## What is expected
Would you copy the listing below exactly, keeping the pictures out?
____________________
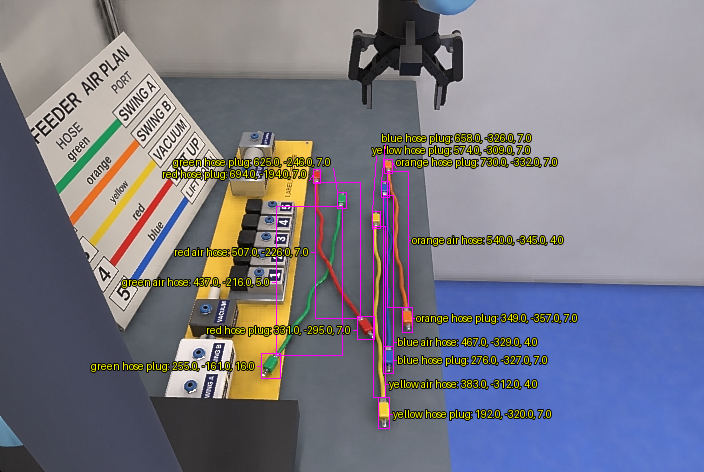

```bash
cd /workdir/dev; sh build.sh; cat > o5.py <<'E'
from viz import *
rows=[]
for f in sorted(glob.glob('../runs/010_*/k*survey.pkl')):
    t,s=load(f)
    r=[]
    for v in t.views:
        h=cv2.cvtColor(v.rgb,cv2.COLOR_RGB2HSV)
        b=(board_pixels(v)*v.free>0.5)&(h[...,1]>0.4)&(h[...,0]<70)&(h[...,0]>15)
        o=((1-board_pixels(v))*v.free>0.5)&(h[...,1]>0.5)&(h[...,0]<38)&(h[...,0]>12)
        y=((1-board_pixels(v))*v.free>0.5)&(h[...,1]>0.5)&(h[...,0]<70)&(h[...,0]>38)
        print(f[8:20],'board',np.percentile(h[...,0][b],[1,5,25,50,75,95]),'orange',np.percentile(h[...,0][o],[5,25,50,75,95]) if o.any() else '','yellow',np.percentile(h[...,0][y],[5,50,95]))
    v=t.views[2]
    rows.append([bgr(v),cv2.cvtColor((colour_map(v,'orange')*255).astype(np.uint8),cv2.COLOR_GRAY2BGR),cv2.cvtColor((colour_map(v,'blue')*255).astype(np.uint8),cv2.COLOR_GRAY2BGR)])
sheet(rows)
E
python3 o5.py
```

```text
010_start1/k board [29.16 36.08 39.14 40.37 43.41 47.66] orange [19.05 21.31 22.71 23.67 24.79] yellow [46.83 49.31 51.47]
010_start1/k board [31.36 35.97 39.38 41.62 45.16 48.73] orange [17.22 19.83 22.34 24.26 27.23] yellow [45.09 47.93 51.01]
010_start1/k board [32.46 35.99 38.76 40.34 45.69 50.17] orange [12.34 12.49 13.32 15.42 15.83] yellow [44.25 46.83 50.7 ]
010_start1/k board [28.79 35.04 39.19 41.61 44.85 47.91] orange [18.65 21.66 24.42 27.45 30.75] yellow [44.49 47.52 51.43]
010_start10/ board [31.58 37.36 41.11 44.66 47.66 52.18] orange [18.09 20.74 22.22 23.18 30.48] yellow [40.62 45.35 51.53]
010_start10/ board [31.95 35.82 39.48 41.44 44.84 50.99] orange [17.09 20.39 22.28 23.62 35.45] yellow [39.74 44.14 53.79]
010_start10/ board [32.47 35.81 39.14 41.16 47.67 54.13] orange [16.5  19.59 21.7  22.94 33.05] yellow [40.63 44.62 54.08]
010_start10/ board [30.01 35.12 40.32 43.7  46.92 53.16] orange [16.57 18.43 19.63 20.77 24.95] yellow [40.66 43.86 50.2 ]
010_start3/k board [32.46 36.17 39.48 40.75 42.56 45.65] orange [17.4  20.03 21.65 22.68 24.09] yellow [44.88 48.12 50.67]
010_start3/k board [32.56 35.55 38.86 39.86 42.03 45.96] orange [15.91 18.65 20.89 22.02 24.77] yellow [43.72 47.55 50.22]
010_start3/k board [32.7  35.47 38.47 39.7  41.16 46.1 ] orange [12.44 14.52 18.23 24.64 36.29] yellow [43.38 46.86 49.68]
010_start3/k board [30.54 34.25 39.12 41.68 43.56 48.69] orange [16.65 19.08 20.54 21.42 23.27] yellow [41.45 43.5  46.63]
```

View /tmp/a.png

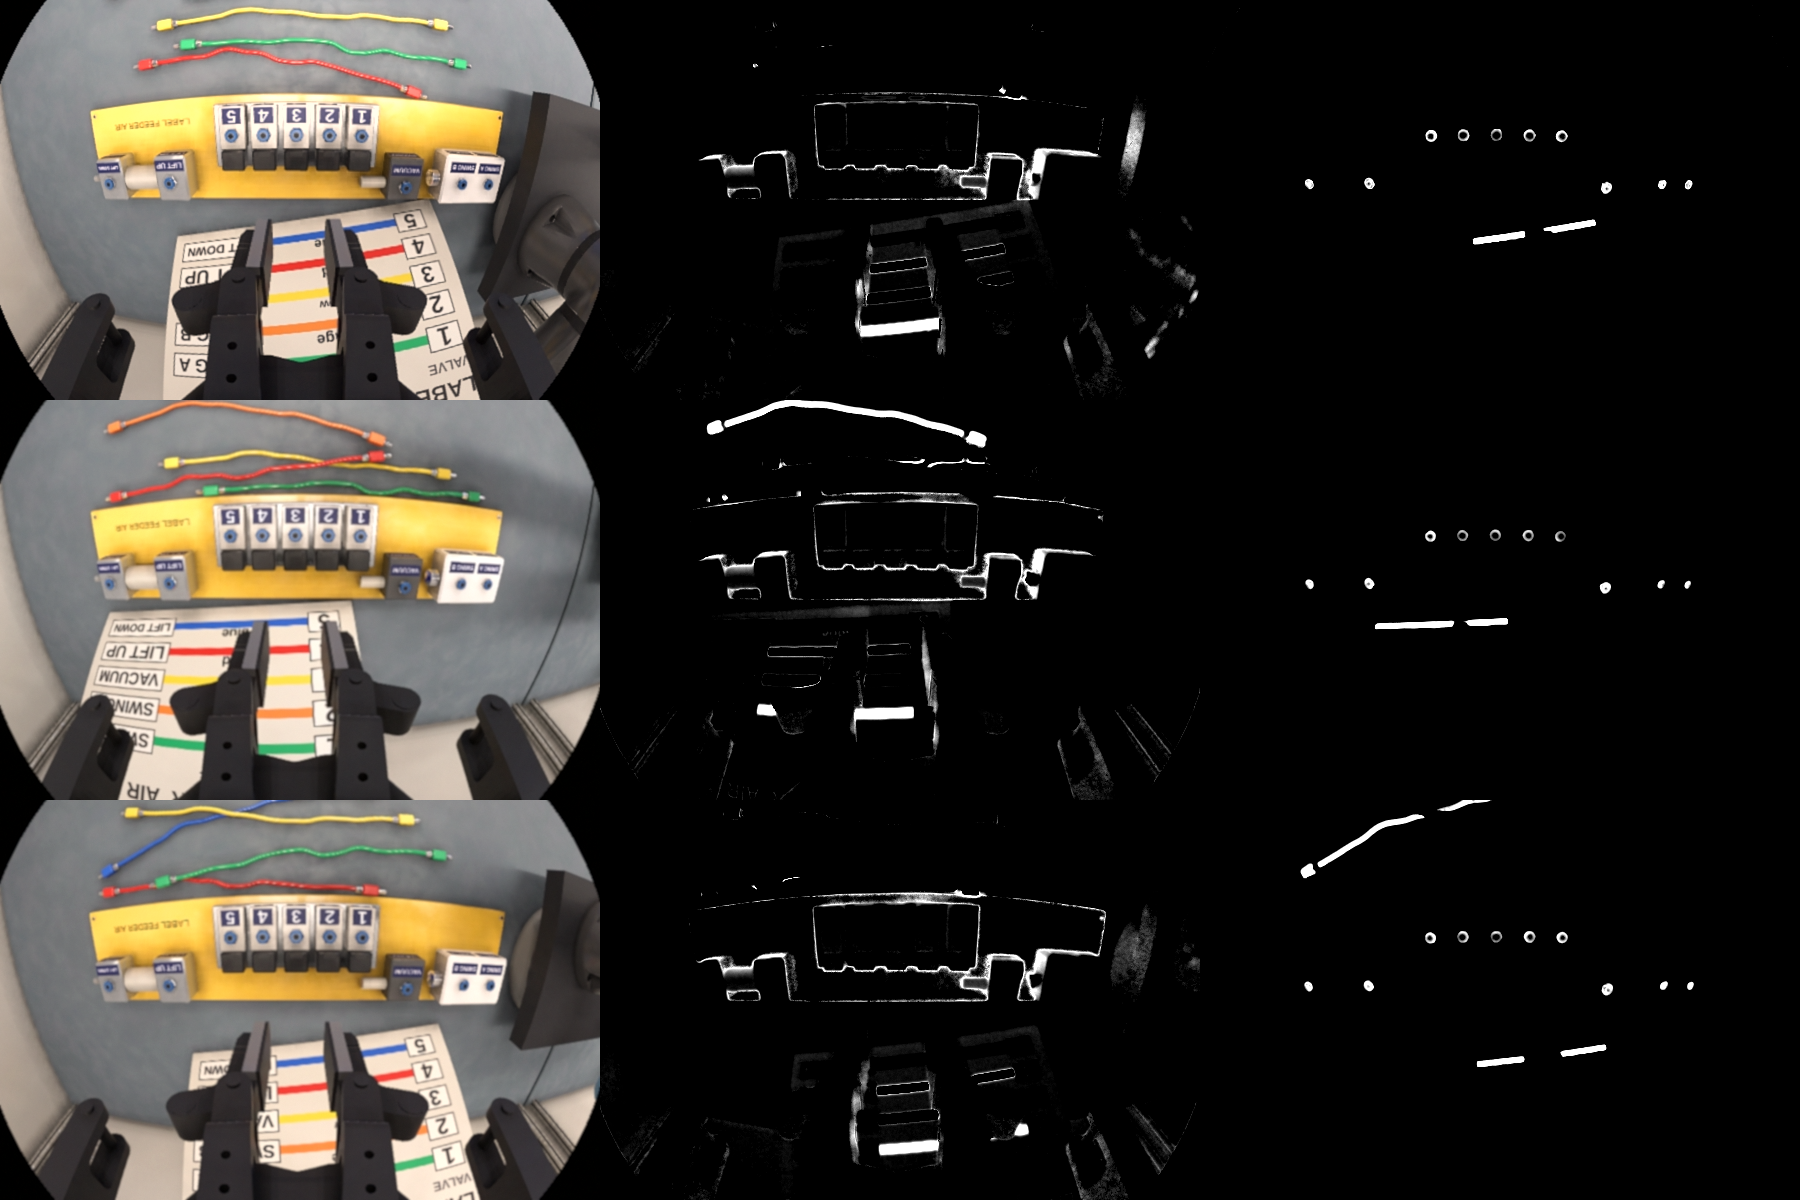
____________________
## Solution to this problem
```bash
cd /workdir/dev; sh build.sh; cat > o5.py <<'E'
from viz import *
rows=[]
for f in sorted(glob.glob('../runs/010_*/k*survey.pkl')):
    t,s=load(f)
    r=[]
    for v in t.views:
        h=cv2.cvtColor(v.rgb,cv2.COLOR_RGB2HSV)
        b=(board_pixels(v)*v.free>0.5)&(h[...,1]>0.4)&(h[...,0]<70)&(h[...,0]>15)
        o=((1-board_pixels(v))*v.free>0.5)&(h[...,1]>0.5)&(h[...,0]<38)&(h[...,0]>12)
        y=((1-board_pixels(v))*v.free>0.5)&(h[...,1]>0.5)&(h[...,0]<70)&(h[...,0]>38)
        print(f[8:20],'board',np.percentile(h[...,0][b],[1,5,25,50,75,95]),'orange',np.percentile(h[...,0][o],[5,25,50,75,95]) if o.any() else '','yellow',np.percentile(h[...,0][y],[5,50,95]))
    v=t.views[2]
    rows.append([bgr(v),cv2.cvtColor((colour_map(v,'orange')*255).astype(np.uint8),cv2.COLOR_GRAY2BGR),cv2.cvtColor((colour_map(v,'blue')*255).astype(np.uint8),cv2.COLOR_GRAY2BGR)])
sheet(rows)
E
python3 o5.py
```

```text
010_start1/k board [29.16 36.08 39.14 40.37 43.41 47.66] orange [19.05 21.31 22.71 23.67 24.79] yellow [46.83 49.31 51.47]
010_start1/k board [31.36 35.97 39.38 41.62 45.16 48.73] orange [17.22 19.83 22.34 24.26 27.23] yellow [45.09 47.93 51.01]
010_start1/k board [32.46 35.99 38.76 40.34 45.69 50.17] orange [12.34 12.49 13.32 15.42 15.83] yellow [44.25 46.83 50.7 ]
010_start1/k board [28.79 35.04 39.19 41.61 44.85 47.91] orange [18.65 21.66 24.42 27.45 30.75] yellow [44.49 47.52 51.43]
010_start10/ board [31.58 37.36 41.11 44.66 47.66 52.18] orange [18.09 20.74 22.22 23.18 30.48] yellow [40.62 45.35 51.53]
010_start10/ board [31.95 35.82 39.48 41.44 44.84 50.99] orange [17.09 20.39 22.28 23.62 35.45] yellow [39.74 44.14 53.79]
010_start10/ board [32.47 35.81 39.14 41.16 47.67 54.13] orange [16.5  19.59 21.7  22.94 33.05] yellow [40.63 44.62 54.08]
010_start10/ board [30.01 35.12 40.32 43.7  46.92 53.16] orange [16.57 18.43 19.63 20.77 24.95] yellow [40.66 43.86 50.2 ]
010_start3/k board [32.46 36.17 39.48 40.75 42.56 45.65] orange [17.4  20.03 21.65 22.68 24.09] yellow [44.88 48.12 50.67]
010_start3/k board [32.56 35.55 38.86 39.86 42.03 45.96] orange [15.91 18.65 20.89 22.02 24.77] yellow [43.72 47.55 50.22]
010_start3/k board [32.7  35.47 38.47 39.7  41.16 46.1 ] orange [12.44 14.52 18.23 24.64 36.29] yellow [43.38 46.86 49.68]
010_start3/k board [30.54 34.25 39.12 41.68 43.56 48.69] orange [16.65 19.08 20.54 21.42 23.27] yellow [41.45 43.5  46.63]
```

View /tmp/a.png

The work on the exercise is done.